Have you considered saving for retirement yet? If you’re in your 20s and earning more than most people your age, consider setting aside for your retirement as soon as you can.
The “ideal” net worth for retirement depends on factors like annual income, age, and how much you’re saving right now. You can earn a lot when you turn 60, but due to inflation, you may still not have enough for the lifestyle that you want.
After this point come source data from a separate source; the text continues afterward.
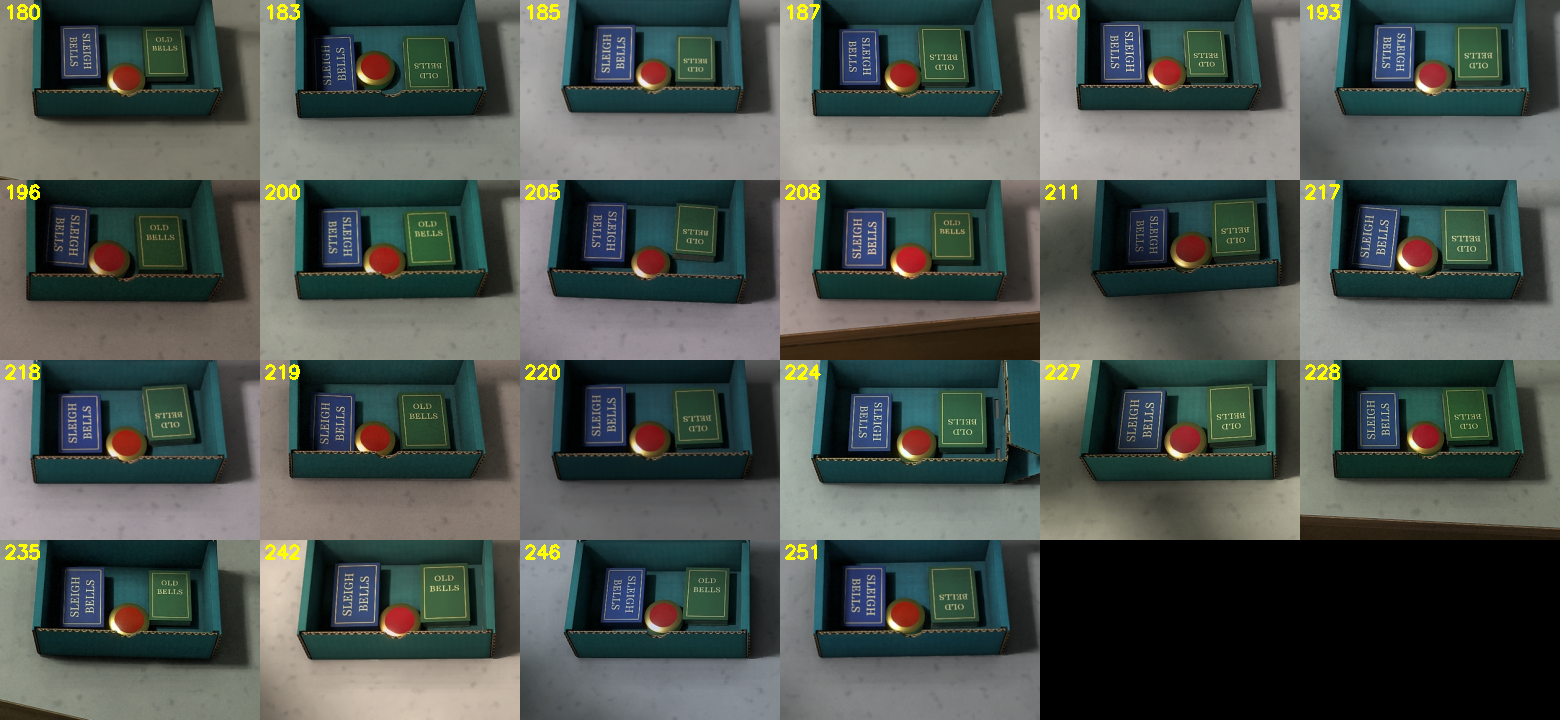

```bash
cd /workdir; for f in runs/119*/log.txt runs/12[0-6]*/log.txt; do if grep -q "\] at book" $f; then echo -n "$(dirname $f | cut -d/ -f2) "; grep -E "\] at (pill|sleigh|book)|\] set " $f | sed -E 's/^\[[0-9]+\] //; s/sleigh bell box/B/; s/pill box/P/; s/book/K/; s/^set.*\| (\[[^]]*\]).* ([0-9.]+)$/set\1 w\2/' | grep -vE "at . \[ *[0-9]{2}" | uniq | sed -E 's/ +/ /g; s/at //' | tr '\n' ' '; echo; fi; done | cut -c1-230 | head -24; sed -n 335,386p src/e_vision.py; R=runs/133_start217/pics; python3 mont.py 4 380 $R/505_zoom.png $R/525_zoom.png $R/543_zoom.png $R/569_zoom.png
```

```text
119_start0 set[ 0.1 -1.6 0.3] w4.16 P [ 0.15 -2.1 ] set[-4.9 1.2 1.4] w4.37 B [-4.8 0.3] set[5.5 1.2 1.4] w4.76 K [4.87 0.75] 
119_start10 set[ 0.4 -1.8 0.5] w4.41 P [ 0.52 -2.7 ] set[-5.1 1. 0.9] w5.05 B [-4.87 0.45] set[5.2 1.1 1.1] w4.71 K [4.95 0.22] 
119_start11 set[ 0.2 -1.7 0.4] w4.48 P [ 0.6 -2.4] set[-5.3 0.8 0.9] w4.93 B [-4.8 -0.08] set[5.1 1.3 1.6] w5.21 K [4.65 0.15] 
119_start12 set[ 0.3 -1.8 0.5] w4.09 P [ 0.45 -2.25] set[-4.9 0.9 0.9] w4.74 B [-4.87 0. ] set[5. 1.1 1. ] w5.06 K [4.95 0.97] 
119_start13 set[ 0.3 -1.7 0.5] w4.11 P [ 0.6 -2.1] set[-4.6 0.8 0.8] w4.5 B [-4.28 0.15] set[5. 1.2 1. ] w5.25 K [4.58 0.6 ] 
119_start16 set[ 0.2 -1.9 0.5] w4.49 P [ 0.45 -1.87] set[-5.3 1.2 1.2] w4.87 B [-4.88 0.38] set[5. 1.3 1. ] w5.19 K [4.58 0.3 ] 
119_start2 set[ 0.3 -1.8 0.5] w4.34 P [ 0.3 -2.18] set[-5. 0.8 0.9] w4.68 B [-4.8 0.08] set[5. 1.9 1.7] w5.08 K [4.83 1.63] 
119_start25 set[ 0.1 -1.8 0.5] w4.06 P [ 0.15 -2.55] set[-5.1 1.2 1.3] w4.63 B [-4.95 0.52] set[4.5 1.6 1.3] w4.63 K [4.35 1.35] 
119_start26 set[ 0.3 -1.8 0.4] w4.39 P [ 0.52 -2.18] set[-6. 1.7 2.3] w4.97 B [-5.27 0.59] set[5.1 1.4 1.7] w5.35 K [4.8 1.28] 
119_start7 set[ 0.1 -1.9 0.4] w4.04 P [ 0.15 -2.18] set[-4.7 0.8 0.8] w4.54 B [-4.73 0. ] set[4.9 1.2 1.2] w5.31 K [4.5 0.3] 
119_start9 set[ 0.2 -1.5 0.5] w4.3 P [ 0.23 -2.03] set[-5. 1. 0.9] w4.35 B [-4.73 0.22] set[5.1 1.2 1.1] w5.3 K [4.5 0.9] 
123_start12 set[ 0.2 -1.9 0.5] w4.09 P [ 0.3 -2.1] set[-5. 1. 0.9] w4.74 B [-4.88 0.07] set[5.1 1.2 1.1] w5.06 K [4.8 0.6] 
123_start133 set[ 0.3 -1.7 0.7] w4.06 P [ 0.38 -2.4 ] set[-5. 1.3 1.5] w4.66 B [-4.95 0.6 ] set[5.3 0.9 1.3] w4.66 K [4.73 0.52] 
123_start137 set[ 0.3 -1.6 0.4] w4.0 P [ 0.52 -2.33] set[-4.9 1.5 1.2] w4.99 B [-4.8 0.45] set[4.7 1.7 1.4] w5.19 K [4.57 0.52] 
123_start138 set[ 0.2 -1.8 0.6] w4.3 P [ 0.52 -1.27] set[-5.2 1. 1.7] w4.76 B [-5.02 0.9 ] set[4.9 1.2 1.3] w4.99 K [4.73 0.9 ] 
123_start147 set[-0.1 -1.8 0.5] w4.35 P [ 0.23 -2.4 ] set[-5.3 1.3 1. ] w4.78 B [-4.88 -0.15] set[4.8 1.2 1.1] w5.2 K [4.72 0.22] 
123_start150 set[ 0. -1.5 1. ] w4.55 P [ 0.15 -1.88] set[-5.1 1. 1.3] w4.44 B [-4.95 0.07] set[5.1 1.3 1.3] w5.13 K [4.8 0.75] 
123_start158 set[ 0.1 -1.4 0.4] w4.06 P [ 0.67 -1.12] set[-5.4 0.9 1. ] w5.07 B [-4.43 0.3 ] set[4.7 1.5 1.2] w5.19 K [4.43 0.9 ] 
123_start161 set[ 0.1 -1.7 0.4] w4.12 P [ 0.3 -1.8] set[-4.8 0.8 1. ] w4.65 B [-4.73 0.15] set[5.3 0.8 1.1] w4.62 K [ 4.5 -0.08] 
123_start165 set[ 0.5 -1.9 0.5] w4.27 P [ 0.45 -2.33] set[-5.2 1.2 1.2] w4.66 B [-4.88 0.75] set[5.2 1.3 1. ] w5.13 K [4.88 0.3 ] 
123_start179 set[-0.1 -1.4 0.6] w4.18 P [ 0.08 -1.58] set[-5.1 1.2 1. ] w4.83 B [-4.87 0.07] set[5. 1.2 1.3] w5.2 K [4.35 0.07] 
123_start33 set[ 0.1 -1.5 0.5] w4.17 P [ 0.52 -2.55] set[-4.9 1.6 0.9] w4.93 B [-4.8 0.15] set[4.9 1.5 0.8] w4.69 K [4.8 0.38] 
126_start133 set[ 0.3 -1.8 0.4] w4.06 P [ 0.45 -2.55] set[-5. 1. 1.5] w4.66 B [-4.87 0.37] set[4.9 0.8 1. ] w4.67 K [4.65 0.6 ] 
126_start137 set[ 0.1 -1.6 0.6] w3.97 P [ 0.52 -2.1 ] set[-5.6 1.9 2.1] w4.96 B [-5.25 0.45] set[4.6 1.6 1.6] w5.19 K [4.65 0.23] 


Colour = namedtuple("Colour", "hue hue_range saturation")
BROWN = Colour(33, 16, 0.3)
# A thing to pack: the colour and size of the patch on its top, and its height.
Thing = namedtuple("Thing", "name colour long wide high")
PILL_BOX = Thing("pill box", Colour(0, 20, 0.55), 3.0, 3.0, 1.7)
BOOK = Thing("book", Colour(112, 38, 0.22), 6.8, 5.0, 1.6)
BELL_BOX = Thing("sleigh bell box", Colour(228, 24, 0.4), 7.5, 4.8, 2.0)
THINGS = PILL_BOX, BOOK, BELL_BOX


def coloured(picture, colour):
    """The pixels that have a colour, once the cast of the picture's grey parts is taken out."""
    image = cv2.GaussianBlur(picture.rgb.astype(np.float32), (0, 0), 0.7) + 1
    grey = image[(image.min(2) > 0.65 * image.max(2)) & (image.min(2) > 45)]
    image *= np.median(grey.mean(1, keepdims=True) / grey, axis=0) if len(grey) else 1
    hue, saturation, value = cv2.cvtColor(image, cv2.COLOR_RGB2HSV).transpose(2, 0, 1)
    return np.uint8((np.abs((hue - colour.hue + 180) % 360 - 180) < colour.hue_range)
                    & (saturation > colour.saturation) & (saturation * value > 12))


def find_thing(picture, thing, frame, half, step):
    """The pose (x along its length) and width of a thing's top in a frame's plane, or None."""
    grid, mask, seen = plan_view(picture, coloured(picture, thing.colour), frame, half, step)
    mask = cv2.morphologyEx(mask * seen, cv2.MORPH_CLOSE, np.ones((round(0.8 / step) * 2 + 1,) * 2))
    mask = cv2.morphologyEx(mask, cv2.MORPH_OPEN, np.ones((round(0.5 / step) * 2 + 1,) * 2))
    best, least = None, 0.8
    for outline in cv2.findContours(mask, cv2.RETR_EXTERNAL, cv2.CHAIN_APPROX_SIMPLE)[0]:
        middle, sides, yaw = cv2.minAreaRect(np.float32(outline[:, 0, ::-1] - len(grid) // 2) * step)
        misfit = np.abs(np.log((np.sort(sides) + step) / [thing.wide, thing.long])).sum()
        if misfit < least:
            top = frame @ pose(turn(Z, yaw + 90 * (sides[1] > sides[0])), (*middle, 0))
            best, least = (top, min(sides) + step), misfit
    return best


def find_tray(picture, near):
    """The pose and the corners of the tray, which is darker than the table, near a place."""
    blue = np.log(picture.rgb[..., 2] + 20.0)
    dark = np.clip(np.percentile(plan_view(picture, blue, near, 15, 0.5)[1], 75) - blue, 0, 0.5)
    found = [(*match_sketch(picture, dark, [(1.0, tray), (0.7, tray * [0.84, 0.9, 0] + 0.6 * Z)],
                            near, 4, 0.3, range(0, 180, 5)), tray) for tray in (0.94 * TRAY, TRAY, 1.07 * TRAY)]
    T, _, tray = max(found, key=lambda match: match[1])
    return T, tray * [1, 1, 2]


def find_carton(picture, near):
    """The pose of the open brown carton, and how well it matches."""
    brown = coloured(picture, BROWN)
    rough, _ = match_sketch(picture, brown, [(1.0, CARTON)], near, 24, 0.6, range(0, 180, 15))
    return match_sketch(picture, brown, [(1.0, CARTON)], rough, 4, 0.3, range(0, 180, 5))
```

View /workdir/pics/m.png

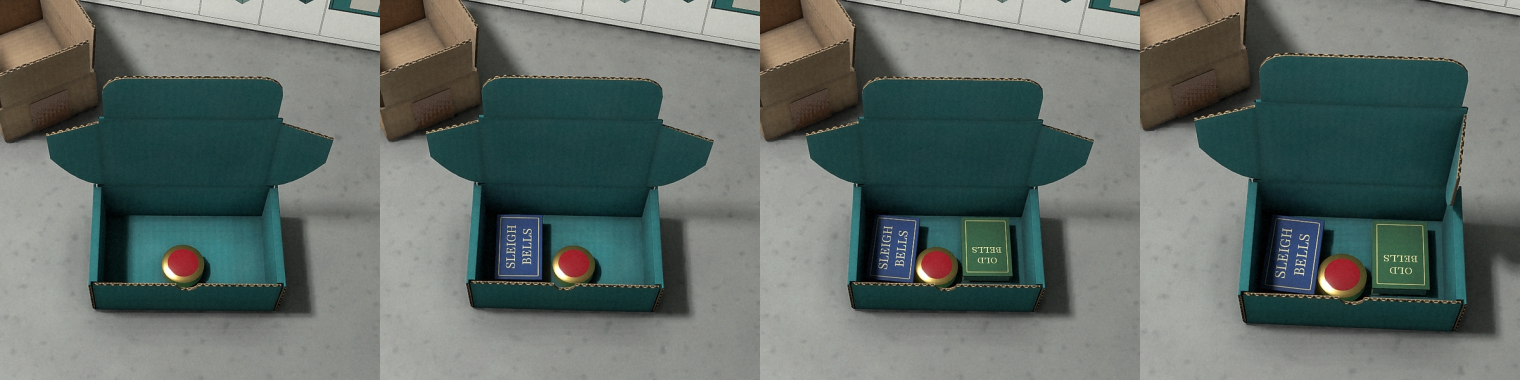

Your retirement fund ensures that you can live comfortably by the time you decide to lessen your working hours or reach a certain age. NZ doesn’t have a definite age for retirement, but Kiwisaver and most superannuation plans begin to pay out members when they reach 65 years old.
Not everybody is born on a silver platter. Some have to work extra to pay their bills and other expenses like school fees, loans and etc., lessening their chances to save up for retirement.
It all boils down to what you want to happen in the next 30 years. You can have a family and still save enough for the future. It can be a lot, but it's totally worth it. You can start by learning about the importance of compounding interest, and providing proper allocations. Get the right people to guide you, and have the self-discipline when it comes to spending your money.
Your net worth will determine two things: where you stand right now and how you can achieve your goals in the coming years.
Assessing your current financial situation every year or two can also help you make decisions. You can ask for a raise or promotion, start investing in properties, or maybe venture into a business. And in some instances, you can question yourself, “Am I receiving enough?” “What else can I do to improve my finances?” “How much should I be getting for this job?” and so on.
Net worth by age varies, most especially today. Young professionals are having a difficult time reaching their goals primarily because of the huge wealth gap that deprives average income earners of acquiring the same amount of money in their lifetime.
It was reported that around 38,000 Kiwis or 1% of the population have $141 billion in trusts. This means that they pay less tax than the rest of NZ.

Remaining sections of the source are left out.